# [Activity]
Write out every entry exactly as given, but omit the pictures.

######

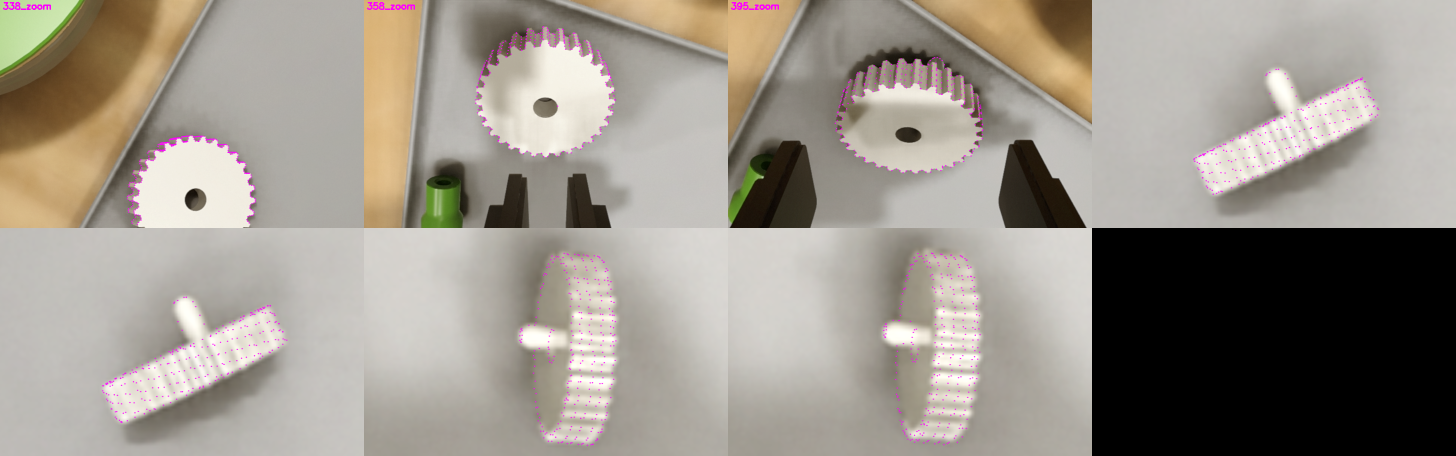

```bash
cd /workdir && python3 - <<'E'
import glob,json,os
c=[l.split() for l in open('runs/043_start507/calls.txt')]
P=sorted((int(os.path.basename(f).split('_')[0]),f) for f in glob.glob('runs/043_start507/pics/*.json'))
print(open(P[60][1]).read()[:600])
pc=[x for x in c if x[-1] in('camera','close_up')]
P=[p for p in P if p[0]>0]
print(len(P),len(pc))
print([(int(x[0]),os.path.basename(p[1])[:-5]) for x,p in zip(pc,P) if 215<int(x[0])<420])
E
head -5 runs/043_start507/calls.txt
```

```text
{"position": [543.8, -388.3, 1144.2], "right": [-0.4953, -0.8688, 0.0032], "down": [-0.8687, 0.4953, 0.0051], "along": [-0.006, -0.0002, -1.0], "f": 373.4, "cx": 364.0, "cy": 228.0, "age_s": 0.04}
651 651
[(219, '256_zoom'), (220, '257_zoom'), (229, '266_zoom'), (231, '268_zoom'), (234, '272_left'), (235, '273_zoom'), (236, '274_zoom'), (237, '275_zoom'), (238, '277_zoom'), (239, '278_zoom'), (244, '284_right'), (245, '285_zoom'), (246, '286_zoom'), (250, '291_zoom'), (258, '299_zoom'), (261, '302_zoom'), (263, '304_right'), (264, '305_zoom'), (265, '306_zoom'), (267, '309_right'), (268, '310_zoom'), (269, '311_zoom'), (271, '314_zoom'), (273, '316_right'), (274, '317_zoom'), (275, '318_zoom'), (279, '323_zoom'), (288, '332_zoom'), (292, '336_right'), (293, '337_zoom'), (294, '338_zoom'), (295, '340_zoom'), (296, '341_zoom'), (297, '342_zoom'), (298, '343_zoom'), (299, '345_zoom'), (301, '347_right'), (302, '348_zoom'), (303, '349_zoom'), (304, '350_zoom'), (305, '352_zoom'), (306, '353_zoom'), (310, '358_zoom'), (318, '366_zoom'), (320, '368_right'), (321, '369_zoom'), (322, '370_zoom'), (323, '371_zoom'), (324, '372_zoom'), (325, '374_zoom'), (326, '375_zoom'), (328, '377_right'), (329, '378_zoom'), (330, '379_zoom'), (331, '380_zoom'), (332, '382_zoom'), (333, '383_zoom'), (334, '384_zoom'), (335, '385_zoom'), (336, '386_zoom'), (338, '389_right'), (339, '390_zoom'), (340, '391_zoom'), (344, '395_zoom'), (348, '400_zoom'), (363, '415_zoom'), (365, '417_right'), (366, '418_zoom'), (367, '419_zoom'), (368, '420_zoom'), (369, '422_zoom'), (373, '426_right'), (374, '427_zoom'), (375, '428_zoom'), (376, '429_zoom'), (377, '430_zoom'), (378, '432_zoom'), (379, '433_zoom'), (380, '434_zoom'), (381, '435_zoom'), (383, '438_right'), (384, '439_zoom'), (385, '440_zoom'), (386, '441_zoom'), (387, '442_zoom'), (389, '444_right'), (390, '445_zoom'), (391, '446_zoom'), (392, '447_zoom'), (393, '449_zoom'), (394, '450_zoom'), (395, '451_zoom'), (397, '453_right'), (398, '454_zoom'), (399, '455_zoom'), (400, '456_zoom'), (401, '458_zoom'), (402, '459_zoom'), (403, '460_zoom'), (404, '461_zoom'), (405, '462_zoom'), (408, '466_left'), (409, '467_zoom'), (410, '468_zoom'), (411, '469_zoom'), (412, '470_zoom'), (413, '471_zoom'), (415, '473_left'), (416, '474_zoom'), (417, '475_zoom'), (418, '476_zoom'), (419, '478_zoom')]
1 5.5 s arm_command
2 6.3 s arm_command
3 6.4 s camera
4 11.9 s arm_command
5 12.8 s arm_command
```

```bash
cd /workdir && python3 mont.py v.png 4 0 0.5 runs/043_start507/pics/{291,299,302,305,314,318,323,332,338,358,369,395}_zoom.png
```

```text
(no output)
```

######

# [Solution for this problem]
```bash
cd /workdir && python3 - <<'E'
import glob,json,os
c=[l.split() for l in open('runs/043_start507/calls.txt')]
P=sorted((int(os.path.basename(f).split('_')[0]),f) for f in glob.glob('runs/043_start507/pics/*.json'))
print(open(P[60][1]).read()[:600])
pc=[x for x in c if x[-1] in('camera','close_up')]
P=[p for p in P if p[0]>0]
print(len(P),len(pc))
print([(int(x[0]),os.path.basename(p[1])[:-5]) for x,p in zip(pc,P) if 215<int(x[0])<420])
E
head -5 runs/043_start507/calls.txt
```

```text
{"position": [543.8, -388.3, 1144.2], "right": [-0.4953, -0.8688, 0.0032], "down": [-0.8687, 0.4953, 0.0051], "along": [-0.006, -0.0002, -1.0], "f": 373.4, "cx": 364.0, "cy": 228.0, "age_s": 0.04}
651 651
[(219, '256_zoom'), (220, '257_zoom'), (229, '266_zoom'), (231, '268_zoom'), (234, '272_left'), (235, '273_zoom'), (236, '274_zoom'), (237, '275_zoom'), (238, '277_zoom'), (239, '278_zoom'), (244, '284_right'), (245, '285_zoom'), (246, '286_zoom'), (250, '291_zoom'), (258, '299_zoom'), (261, '302_zoom'), (263, '304_right'), (264, '305_zoom'), (265, '306_zoom'), (267, '309_right'), (268, '310_zoom'), (269, '311_zoom'), (271, '314_zoom'), (273, '316_right'), (274, '317_zoom'), (275, '318_zoom'), (279, '323_zoom'), (288, '332_zoom'), (292, '336_right'), (293, '337_zoom'), (294, '338_zoom'), (295, '340_zoom'), (296, '341_zoom'), (297, '342_zoom'), (298, '343_zoom'), (299, '345_zoom'), (301, '347_right'), (302, '348_zoom'), (303, '349_zoom'), (304, '350_zoom'), (305, '352_zoom'), (306, '353_zoom'), (310, '358_zoom'), (318, '366_zoom'), (320, '368_right'), (321, '369_zoom'), (322, '370_zoom'), (323, '371_zoom'), (324, '372_zoom'), (325, '374_zoom'), (326, '375_zoom'), (328, '377_right'), (329, '378_zoom'), (330, '379_zoom'), (331, '380_zoom'), (332, '382_zoom'), (333, '383_zoom'), (334, '384_zoom'), (335, '385_zoom'), (336, '386_zoom'), (338, '389_right'), (339, '390_zoom'), (340, '391_zoom'), (344, '395_zoom'), (348, '400_zoom'), (363, '415_zoom'), (365, '417_right'), (366, '418_zoom'), (367, '419_zoom'), (368, '420_zoom'), (369, '422_zoom'), (373, '426_right'), (374, '427_zoom'), (375, '428_zoom'), (376, '429_zoom'), (377, '430_zoom'), (378, '432_zoom'), (379, '433_zoom'), (380, '434_zoom'), (381, '435_zoom'), (383, '438_right'), (384, '439_zoom'), (385, '440_zoom'), (386, '441_zoom'), (387, '442_zoom'), (389, '444_right'), (390, '445_zoom'), (391, '446_zoom'), (392, '447_zoom'), (393, '449_zoom'), (394, '450_zoom'), (395, '451_zoom'), (397, '453_right'), (398, '454_zoom'), (399, '455_zoom'), (400, '456_zoom'), (401, '458_zoom'), (402, '459_zoom'), (403, '460_zoom'), (404, '461_zoom'), (405, '462_zoom'), (408, '466_left'), (409, '467_zoom'), (410, '468_zoom'), (411, '469_zoom'), (412, '470_zoom'), (413, '471_zoom'), (415, '473_left'), (416, '474_zoom'), (417, '475_zoom'), (418, '476_zoom'), (419, '478_zoom')]
1 5.5 s arm_command
2 6.3 s arm_command
3 6.4 s camera
4 11.9 s arm_command
5 12.8 s arm_command
```

```bash
cd /workdir && python3 mont.py v.png 4 0 0.5 runs/043_start507/pics/{291,299,302,305,314,318,323,332,338,358,369,395}_zoom.png
```

```text
(no output)
```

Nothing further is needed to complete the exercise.